December 10, 2007 Last Friday, at the World Motor Sport Council in Monaco, the FIA, which governs Formula One racing, made a decision to immediately freeze engine development for the next 10 years. Unbelievably, the engine each F1 team presents and homologates by the end of next March will be the engine that team races until 2017 – and the billions of Euros normally spent on engine development will be channeled into peripheral systems. The FIA sees development outside the engine, such as with Kinetic Energy Recovery, as a far more valuable contribution to road car development than spending money on squeezing another 1000rpm and 30 horsepower out of an engine that's already spinning three times as fast as the one in your family sedan.
It might seem incongruous for a sport that's traditionally been regarded as the foremost crucible for engine development to suddenly slap a ban on it, but the FIA's decision to freeze engine development for the next 10 years has actually been taken with both Formula One's competitive sport and its responsibility to road car development in mind.
Interviewed in the FIA's "Paddock" Magazine, FIA President Max Mosely made the fairly staggering statement that "the F1 racing engine is now fully developed. That is to say, there's nothing more you can do to an F1 engine that will enhance F1, make the competition better, or bring any benefit at all.

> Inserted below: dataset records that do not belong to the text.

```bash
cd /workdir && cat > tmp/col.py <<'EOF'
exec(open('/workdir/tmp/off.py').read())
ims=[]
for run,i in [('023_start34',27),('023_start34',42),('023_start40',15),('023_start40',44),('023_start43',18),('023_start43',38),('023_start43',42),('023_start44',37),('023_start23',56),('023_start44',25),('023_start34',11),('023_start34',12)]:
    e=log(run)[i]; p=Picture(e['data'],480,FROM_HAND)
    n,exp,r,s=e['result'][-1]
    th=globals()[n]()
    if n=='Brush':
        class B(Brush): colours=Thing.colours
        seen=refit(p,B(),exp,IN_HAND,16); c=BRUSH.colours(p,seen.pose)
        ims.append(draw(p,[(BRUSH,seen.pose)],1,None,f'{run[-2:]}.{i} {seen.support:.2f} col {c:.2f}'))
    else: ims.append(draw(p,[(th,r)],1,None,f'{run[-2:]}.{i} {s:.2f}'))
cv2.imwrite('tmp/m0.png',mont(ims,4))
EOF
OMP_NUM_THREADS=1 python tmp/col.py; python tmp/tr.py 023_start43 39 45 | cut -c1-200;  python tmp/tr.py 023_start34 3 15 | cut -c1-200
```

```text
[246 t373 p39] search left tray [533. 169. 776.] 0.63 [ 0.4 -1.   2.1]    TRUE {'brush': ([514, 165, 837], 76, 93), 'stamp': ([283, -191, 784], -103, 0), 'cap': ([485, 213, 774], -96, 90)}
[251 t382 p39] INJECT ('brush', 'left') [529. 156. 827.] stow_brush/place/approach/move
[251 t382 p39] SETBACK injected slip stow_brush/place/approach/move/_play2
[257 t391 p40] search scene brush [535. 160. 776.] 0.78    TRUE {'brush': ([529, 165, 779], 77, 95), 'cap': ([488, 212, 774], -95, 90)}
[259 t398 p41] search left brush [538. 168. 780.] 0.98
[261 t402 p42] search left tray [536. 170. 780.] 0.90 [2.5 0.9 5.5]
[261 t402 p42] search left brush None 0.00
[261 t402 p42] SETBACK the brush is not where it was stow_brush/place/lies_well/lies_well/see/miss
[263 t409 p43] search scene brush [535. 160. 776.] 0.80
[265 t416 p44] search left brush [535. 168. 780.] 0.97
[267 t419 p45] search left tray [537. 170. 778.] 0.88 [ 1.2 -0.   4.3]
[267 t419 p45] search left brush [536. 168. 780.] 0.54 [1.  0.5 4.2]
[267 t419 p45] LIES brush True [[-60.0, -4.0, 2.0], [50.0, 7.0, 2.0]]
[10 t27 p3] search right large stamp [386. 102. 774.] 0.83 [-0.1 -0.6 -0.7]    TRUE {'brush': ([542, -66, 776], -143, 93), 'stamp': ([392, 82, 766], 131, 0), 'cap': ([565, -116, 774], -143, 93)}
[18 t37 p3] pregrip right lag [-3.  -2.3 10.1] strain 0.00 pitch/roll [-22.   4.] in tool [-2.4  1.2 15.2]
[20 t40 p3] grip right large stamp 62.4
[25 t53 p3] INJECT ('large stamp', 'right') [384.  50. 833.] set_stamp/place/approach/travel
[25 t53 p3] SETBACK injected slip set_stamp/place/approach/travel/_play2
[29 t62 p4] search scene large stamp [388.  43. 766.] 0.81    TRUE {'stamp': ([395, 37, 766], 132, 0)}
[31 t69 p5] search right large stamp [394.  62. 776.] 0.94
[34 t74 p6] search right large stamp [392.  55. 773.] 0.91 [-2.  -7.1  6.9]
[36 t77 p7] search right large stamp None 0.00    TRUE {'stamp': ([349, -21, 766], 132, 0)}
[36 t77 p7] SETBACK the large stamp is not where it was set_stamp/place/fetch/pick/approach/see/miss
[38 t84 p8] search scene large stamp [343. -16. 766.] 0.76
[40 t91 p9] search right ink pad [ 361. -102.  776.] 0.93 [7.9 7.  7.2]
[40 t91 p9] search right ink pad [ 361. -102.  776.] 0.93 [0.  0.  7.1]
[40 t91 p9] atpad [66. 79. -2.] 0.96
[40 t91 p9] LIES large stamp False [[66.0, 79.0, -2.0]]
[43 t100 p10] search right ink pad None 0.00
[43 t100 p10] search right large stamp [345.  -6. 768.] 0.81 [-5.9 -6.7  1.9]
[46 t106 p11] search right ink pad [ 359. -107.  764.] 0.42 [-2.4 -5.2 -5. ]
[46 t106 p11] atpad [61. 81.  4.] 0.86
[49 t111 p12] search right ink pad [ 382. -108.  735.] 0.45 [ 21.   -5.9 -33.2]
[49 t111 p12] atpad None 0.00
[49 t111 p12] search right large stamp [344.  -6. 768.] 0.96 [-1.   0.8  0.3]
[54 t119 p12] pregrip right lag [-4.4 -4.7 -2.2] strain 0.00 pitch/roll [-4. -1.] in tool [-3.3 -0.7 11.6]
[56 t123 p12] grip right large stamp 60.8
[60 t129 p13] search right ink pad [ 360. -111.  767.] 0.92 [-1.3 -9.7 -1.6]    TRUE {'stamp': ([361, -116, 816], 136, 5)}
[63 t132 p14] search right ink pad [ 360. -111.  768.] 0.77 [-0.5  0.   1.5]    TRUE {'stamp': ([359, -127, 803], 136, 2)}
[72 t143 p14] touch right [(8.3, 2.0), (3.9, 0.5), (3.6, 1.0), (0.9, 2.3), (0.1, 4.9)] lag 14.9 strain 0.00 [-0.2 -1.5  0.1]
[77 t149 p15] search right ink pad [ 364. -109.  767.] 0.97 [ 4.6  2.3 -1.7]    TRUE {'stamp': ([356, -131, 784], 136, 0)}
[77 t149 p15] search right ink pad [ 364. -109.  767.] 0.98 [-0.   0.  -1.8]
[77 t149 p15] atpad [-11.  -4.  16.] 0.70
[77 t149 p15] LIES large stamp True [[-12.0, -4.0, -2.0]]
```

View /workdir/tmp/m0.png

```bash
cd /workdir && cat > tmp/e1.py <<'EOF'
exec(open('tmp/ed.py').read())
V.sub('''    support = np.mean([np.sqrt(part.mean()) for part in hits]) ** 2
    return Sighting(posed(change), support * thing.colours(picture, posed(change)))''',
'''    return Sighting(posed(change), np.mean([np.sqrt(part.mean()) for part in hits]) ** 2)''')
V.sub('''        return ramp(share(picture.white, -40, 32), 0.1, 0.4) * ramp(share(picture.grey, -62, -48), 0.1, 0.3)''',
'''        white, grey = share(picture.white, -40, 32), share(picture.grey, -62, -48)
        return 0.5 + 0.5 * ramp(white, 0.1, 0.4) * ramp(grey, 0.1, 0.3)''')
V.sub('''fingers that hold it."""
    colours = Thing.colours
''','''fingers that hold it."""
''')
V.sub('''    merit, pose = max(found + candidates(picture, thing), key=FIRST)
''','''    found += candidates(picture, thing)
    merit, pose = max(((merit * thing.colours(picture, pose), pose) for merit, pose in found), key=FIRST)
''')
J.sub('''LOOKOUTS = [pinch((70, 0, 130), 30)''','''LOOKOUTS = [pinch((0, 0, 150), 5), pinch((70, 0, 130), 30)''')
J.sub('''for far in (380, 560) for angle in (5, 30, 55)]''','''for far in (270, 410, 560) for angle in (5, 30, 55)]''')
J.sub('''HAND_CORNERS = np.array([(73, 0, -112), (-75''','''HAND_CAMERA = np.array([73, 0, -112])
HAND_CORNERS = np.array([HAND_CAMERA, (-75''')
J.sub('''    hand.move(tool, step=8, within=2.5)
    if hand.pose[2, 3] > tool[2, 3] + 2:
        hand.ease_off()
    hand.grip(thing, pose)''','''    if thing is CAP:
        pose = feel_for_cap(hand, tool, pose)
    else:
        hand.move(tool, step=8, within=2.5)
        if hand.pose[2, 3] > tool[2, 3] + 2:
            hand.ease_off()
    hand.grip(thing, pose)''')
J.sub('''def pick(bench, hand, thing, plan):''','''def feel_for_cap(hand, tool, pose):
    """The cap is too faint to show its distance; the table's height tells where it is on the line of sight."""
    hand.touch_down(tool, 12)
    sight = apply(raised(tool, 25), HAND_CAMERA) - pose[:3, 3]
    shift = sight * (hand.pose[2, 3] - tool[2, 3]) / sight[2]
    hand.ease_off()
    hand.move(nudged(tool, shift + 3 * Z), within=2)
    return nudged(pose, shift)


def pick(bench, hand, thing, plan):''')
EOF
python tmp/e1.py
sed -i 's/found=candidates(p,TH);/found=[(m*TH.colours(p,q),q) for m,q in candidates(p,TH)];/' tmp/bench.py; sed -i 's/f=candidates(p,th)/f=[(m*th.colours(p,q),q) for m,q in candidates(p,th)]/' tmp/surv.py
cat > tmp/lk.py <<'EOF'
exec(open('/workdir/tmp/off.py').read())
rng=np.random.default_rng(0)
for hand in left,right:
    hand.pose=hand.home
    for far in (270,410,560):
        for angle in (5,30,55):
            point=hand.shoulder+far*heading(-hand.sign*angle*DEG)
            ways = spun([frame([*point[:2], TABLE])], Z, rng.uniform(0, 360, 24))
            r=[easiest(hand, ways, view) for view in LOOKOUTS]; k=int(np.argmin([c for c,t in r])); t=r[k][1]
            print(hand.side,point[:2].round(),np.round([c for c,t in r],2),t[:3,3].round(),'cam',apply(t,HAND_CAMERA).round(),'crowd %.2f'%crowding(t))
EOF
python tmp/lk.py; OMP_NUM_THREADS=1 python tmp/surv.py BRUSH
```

"What you’re trying to do in F1 is have a racing engine that sounds terrific and produces a lot of power. That’s already at odds with road car engines. Once the F1 engines went past about 9000rpm, they were starting to lose the road car connection. Last year they were up to 19,000rpm and, if we hadn’t stopped it, by now they could have been at about 22,000rpm. Completely irrelevant to the road. Just an utterly pointless engineering exercise."
Formula One teams until now have been spending upwards of a hundred million Euros each every year tweaking engine components for minor horsepower gains that are completely irrelevant outside the white lines of a racetrack. Mosely sees this kind of expenditure as extremely wasteful – in his view, Formula One's role at the pinnacle of world racing is to accelerate technical developments that can quickly be adapted for the benefit of consumer cars - like Kinetic Energy Recovery Systems, which store energy from braking and engine heat and return it to the wheels under acceleration.
The cost-saving nature of the move has widespread backing from the boards of the companies running Formula One teams, if not from the teams themselves.
"Two or three years ago, BMW’s F1 engine budget was greater than the entire dividend they paid to their shareholders," said Mosely, "Sooner or later, the main board was going to stop that. What has always happened is that the head of racing goes to the CEO, and tells him he needs more money to compete with the Japanese. And his Japanese counterpart is doing exactly the same. And the choice for the poor CEOs is to pay up or shut down the F1 programs. So far, fortunately for us, they’ve continued to pay up.
"If the regulator can tell them that the rules are going to be changed in such a way that no one watching will notice the slightest difference, but the costs will drop dramatically, and what money is spent will go on technology that’s directly relevant to their main businesses, then the CEOs tend to listen. And unless they think you’re a complete idiot, they’re going to go with you."